Copper Green is reported by American investigative journalist Seymour Hersh to be one of several code names for a U.S. black ops program, according to an article in the May 24, 2004, issue of The New Yorker.[1] According to Hersh, the task force was formed with the direct approval of Secretary of Defense Donald Rumsfeld during the U.S. invasion of Afghanistan,[2] and run by Deputy Undersecretary Stephen Cambone. Hersh claims the special access program members were told "Grab whom you must. Do what you want." The program allegedly designed physical coercion and sexual humiliation techniques for use against Muslim Arab men specifically, to retrieve information from suspects, and to blackmail them into becoming informants.[1]

According to the article, the sexual humiliation techniques were based on the book, The Arab Mind, written by cultural anthropologist Raphael Patai in 1973. The book claimed to be a "study of Arab culture and psychology". According to Hersh's anonymous intelligence source, the Patai book was "the bible of the neocons on Arab behavior", which gave life to two themes: "One, that Arabs only understand force and, two, that the biggest weakness of Arabs is shame and humiliation".

Hersh claims to have spoken to a senior CIA official who said the program was designed by Rumsfeld to wrest control of information from the CIA, and place it in the hands of the Pentagon. According to Hersh's sources, the program was so successful in Afghanistan, that Cambone decided to introduce the SAP program to operations during 2003 invasion of Iraq, eventually leading to the use of common soldiers instead of using special ops forces exclusively. In Hersh's view, the program was used on detainees at the Abu Ghraib prison, leading directly to the prisoner abuse by US soldiers there.

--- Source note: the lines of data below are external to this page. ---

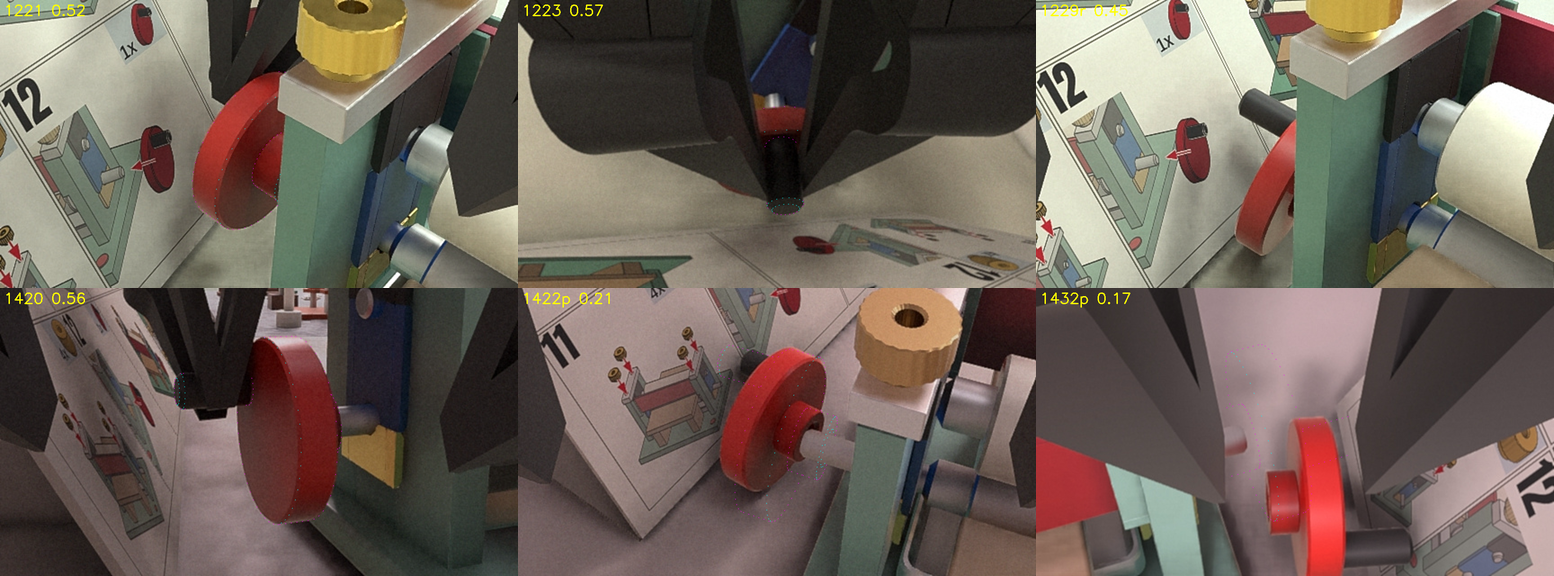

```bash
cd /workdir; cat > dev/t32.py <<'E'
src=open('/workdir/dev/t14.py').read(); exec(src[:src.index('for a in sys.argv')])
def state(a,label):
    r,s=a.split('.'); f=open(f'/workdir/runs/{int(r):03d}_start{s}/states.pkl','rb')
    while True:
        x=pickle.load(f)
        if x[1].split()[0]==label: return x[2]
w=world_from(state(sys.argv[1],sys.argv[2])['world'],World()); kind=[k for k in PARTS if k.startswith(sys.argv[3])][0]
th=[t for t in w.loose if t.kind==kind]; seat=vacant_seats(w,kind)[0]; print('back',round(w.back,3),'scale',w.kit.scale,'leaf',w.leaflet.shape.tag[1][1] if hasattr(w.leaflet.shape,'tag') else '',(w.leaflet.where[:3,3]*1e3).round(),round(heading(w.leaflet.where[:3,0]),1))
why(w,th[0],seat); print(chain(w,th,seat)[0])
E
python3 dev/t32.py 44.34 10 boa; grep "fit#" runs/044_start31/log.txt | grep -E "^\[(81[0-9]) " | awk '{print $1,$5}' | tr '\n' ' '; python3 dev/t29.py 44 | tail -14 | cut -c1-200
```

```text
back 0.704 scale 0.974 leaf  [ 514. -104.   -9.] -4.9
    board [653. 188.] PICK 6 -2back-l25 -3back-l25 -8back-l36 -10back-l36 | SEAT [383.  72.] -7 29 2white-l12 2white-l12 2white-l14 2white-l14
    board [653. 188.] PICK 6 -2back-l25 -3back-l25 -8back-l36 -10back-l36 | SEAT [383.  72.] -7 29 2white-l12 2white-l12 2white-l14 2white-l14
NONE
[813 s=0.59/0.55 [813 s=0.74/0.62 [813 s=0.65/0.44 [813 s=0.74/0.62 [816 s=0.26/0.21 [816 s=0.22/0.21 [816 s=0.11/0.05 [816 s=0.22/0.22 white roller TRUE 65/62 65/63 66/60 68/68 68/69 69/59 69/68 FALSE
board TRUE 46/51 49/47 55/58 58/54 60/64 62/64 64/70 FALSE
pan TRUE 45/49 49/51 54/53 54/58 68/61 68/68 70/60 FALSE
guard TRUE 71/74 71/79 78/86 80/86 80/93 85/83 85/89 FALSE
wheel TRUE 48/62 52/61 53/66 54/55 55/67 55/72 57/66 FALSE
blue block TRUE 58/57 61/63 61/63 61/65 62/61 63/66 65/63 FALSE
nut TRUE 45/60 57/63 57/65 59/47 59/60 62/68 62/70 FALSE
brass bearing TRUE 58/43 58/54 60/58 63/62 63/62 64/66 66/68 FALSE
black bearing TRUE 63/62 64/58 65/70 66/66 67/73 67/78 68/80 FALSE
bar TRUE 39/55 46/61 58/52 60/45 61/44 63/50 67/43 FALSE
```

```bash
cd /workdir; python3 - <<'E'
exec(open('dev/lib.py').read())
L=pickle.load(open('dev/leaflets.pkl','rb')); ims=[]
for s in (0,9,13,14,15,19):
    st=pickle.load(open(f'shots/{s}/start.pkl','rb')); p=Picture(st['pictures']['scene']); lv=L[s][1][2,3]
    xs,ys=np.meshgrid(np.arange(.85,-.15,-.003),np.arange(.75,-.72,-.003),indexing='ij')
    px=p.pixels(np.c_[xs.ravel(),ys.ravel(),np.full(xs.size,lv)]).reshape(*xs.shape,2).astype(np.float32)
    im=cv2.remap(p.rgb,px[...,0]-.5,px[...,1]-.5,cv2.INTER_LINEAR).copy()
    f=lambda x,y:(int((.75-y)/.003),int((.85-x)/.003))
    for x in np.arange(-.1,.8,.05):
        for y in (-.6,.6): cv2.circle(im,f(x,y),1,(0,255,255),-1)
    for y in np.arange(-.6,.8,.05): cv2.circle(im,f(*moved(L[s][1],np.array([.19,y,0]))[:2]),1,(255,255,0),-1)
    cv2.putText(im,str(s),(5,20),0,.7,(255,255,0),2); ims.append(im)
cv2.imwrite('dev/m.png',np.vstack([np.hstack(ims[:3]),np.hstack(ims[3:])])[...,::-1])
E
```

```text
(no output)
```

Department of Defense spokesperson Lawrence Di Rita immediately issued a statement about the accusations, referring to them as "outlandish, conspiratorial, and filled with error and anonymous conjecture".[3] Senators on Capitol Hill, most notably the former POW John McCain, promised to investigate the reported claims, "regardless of where it leads".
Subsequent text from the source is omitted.